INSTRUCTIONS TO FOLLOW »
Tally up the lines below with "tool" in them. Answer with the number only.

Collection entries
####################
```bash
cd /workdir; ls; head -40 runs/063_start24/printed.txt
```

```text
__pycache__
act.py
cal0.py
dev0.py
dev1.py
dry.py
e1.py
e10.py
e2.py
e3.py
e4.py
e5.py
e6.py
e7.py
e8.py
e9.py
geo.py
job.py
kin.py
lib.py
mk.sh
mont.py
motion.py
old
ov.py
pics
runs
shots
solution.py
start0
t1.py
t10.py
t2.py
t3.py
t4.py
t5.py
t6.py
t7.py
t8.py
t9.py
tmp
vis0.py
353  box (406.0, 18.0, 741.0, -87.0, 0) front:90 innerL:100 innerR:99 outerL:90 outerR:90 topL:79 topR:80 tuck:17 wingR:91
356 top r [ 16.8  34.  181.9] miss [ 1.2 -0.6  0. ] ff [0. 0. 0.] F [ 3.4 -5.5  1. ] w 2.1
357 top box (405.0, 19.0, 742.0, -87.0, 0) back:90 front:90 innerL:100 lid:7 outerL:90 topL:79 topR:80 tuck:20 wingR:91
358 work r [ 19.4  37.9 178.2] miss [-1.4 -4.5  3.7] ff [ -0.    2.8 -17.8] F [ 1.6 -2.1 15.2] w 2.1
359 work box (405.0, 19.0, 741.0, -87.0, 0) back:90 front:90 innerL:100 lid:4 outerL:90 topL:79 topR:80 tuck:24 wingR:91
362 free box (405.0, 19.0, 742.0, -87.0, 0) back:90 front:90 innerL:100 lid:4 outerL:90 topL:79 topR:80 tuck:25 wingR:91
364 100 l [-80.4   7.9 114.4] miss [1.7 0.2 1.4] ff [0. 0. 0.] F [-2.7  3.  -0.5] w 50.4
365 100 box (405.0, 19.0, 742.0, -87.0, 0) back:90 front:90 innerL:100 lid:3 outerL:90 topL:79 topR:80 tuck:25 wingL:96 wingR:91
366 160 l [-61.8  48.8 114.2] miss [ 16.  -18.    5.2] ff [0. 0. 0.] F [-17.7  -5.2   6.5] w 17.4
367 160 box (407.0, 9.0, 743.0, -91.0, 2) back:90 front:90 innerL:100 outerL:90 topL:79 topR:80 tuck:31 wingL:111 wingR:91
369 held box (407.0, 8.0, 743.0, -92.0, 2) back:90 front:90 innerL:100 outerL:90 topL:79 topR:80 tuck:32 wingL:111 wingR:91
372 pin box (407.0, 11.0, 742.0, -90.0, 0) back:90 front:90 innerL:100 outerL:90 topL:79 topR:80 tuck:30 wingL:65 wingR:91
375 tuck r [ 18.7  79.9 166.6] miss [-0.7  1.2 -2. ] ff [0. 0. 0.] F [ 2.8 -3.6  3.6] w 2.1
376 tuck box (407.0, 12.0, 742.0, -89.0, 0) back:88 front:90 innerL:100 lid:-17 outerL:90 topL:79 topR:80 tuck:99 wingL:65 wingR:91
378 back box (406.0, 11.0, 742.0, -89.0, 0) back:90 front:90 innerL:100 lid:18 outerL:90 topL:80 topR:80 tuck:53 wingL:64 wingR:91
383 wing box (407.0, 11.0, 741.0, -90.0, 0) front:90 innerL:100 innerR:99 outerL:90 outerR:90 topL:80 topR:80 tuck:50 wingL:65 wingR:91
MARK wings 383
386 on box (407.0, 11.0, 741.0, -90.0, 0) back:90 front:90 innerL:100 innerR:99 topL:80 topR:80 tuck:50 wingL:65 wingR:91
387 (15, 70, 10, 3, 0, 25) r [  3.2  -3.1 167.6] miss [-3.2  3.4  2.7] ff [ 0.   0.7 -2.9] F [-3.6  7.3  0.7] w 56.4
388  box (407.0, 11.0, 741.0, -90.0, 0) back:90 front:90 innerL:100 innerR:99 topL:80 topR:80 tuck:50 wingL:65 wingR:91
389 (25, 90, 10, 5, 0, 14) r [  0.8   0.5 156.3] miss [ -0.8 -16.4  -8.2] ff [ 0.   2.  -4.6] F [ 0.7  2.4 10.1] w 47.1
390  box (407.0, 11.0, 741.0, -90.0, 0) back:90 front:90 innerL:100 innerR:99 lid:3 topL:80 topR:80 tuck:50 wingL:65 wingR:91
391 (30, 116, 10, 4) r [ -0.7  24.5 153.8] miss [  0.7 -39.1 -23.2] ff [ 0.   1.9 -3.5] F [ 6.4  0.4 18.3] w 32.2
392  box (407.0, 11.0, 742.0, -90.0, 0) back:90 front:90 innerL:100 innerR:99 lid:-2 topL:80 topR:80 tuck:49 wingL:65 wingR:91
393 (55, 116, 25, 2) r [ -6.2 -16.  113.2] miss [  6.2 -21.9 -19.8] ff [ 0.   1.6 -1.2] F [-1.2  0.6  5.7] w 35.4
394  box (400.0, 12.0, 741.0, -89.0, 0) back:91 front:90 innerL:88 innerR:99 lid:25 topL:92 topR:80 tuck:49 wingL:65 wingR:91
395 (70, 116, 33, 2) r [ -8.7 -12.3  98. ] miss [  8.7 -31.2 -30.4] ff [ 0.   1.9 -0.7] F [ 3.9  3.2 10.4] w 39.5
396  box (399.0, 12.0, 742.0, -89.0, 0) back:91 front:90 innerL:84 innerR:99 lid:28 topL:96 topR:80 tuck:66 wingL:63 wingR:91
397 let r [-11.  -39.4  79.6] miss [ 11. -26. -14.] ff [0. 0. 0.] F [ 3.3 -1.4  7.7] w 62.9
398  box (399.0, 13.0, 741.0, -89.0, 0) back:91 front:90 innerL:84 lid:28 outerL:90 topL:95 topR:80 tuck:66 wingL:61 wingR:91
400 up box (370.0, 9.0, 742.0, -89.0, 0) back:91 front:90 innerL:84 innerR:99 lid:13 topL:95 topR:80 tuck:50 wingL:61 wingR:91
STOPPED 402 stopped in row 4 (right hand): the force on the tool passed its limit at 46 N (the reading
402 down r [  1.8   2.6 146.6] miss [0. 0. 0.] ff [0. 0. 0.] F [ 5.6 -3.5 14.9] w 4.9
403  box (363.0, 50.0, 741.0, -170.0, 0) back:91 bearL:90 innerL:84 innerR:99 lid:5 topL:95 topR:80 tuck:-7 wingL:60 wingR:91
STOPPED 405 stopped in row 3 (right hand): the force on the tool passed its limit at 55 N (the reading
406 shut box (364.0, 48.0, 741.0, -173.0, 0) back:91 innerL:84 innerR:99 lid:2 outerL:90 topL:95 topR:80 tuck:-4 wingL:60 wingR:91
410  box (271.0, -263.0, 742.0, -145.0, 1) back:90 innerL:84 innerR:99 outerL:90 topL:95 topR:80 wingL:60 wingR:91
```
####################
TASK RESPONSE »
2